Court of Appeal  •  Criminal Appeal 269 of 2008  •  12 Mar 2010  •  Kenya

Coram
Samuel Elikana Ondari Bosire, Erastus Mwaniki Githinji, Joseph Gregory Nyamu

Judgement

JUDGMENT OF THE COURT

In the trial court the appellant, Salim Hamisi Mwahadi together with two others namely Rashid Wagonga Mwagonga and Athumani Abdalla Shughuli were charged on the first count with the offence of robbery with violence contrary to section 296 (2) of the Penal Code (Cap 63 of Laws of Kenya). In the second count the appellant was charged with the offence of rape contrary to section 140 (now repealed) of the Penal Code. On the third count the trio were charged with the offence of burglary contrary to section 279 (b) of the Penal Code. In the fourth count the trio were charged with the offence of stealing two pillows and other items from the dwelling house of one ZMC and with an alternative charge of handling stolen goods contrary to section 322 (2) of the Penal Code.

After a full hearing the trial court found the appellant guilty of the offence of robbery with violence on count one but acquitted his two co-accused of that count and further found the appellant guilty of the second count of rape but acquitted the other two accused. In addition , the court acquitted the appellant’s two co-accused of the third count and the first limb of the fourth count. However as regards the alternative charge of handling stolen goods the court found the two guilty.

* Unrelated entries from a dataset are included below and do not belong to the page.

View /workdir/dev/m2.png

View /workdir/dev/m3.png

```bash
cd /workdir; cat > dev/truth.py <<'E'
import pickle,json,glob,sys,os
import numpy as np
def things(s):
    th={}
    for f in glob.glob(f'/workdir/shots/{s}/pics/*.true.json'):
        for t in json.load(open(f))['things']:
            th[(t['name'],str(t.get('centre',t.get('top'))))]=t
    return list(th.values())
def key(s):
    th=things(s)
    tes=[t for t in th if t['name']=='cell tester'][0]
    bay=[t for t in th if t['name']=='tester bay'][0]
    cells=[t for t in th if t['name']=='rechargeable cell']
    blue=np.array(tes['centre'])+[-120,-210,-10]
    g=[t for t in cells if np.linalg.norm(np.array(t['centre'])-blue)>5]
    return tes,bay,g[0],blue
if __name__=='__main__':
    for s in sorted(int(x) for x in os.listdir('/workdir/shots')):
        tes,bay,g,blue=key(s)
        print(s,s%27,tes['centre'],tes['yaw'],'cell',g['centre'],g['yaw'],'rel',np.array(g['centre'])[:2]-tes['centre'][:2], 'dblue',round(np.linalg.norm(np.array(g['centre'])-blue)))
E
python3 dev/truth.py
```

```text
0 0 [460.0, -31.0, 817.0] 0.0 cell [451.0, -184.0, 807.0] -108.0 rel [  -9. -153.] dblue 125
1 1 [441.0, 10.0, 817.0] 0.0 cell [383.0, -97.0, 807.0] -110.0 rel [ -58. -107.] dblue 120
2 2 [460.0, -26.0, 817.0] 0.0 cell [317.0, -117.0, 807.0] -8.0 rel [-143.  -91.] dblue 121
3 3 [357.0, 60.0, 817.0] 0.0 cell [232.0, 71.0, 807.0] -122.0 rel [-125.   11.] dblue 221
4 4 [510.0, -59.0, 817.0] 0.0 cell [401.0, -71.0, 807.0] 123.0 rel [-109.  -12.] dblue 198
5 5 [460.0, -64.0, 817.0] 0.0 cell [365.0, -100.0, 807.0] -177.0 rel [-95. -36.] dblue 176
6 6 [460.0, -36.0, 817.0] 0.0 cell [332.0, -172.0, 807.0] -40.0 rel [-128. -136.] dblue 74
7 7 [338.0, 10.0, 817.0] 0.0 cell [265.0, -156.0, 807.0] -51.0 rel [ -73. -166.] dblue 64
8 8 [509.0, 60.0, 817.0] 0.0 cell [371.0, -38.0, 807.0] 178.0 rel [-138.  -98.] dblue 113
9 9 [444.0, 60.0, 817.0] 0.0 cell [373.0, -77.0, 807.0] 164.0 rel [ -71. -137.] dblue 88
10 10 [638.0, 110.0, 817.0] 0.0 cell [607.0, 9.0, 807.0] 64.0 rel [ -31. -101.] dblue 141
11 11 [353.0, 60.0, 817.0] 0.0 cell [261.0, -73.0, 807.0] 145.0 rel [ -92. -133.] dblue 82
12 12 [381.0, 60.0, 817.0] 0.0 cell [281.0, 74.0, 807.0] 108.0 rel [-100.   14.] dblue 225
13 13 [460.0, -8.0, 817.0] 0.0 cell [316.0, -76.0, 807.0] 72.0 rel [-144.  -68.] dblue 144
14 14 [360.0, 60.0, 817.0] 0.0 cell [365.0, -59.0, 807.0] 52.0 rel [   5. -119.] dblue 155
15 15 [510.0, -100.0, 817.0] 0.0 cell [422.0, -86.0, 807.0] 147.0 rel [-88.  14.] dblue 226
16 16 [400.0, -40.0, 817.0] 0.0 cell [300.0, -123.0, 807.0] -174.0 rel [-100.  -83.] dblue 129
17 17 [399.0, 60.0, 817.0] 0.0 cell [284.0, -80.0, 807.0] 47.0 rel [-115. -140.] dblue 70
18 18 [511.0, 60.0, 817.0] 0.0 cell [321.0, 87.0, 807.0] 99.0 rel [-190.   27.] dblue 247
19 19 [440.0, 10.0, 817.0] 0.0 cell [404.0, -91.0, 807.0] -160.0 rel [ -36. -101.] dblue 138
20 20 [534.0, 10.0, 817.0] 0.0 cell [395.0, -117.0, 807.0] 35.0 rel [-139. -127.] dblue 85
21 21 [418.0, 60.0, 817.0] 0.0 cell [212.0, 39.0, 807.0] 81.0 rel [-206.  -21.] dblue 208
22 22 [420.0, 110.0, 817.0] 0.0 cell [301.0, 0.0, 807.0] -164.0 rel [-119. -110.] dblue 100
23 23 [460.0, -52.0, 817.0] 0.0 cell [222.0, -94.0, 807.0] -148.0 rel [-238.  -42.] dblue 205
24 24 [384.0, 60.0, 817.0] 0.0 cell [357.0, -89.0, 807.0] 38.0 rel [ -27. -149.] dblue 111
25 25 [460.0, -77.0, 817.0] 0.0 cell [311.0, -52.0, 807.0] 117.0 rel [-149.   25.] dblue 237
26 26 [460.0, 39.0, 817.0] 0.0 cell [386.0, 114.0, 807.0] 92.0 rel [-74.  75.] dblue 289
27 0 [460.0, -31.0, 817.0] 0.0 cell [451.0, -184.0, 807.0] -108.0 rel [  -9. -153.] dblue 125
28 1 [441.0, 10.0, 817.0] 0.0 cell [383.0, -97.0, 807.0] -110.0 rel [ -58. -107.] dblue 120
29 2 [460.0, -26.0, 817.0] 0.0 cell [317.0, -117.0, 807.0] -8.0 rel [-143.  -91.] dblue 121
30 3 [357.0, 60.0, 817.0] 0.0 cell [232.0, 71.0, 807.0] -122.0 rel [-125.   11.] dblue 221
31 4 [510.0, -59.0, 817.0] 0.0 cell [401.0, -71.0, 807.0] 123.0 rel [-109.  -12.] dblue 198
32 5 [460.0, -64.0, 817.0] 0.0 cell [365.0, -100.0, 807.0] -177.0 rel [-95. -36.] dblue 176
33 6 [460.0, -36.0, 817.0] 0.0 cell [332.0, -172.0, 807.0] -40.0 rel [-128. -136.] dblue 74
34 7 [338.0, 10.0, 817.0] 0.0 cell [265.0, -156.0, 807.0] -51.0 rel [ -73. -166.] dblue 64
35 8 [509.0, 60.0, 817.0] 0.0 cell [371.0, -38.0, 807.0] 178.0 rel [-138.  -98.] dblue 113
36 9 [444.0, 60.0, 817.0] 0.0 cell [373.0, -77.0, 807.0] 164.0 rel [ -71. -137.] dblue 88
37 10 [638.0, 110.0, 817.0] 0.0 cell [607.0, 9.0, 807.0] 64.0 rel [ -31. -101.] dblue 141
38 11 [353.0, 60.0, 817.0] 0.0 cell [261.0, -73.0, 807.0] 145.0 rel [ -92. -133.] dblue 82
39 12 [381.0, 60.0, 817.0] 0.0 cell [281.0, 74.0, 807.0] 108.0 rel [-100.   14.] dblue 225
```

On count one, the appellant was convicted and sentenced to death and on the second count and the second limb of the fourth count the appellant was sentenced to ten and two years imprisonment respectively and the prison sentences were ordered to run concurrently. It is therefore clear from the foregoing that this appeal has only been brought by the appellant as against his conviction and sentence in respect of the charges in which he was convicted as outlined above.

The appellant’s first appeal to the superior court was dismissed hence this second and final appeal to this Court.

The particulars of the first count as per the record were that the appellant jointly with the other two and others not before the court on 25th day of October, 2003 at about 2.30 am, at K Mombasa while armed with dangerous weapons namely pangas, rungus and iron bars robbed T. K. M of cash in the sum of Kshs.145/= and at or immediately before or immediately after the time of such robbery used actual violence to the said T.K.M.

The particulars of the second count were that on the same day at about 2.30 a.m at K in Mombasa District within Coast Province the appellant had carnal knowledge of F.K without her consent.

Concerning the alternative charge the particulars were that the trio, on the same day at about 5.00 am at K Mombasa District within Coast Province, dishonestly received and retained one mattress knowing or having reason to believe it to have been stolen.

During the hearing of the appeal before us on 19th January, 2010, the learned counsel Mr. Nyabena represented the appellant and the learned Senior State Counsel, Mr. Monda represented the State.

For the purpose of this appeal, Mr. Nyabena relied on the memorandum of appeal filed by the appellant on 13th November, 2005 and also a supplementary memorandum of appeal filed on 12th January, 2010. We do not consider it useful to set out in extenso the grounds as appearing in the two memoranda because the learned counsel Mr. Nyabena in his submission deliberately chose to highlight only certain grounds namely alleged error of identification; lack of corroboration in the identification; inadequate medical report in support of the charge of rape; discrepancies and inconsistencies of the evidence including failure to ascertain the ownership of the incriminating mattress; failure by the court to finalize hearing of the evidence of PW 5 and to recall him for cross-examination and failure to take into account the appellant’s defence.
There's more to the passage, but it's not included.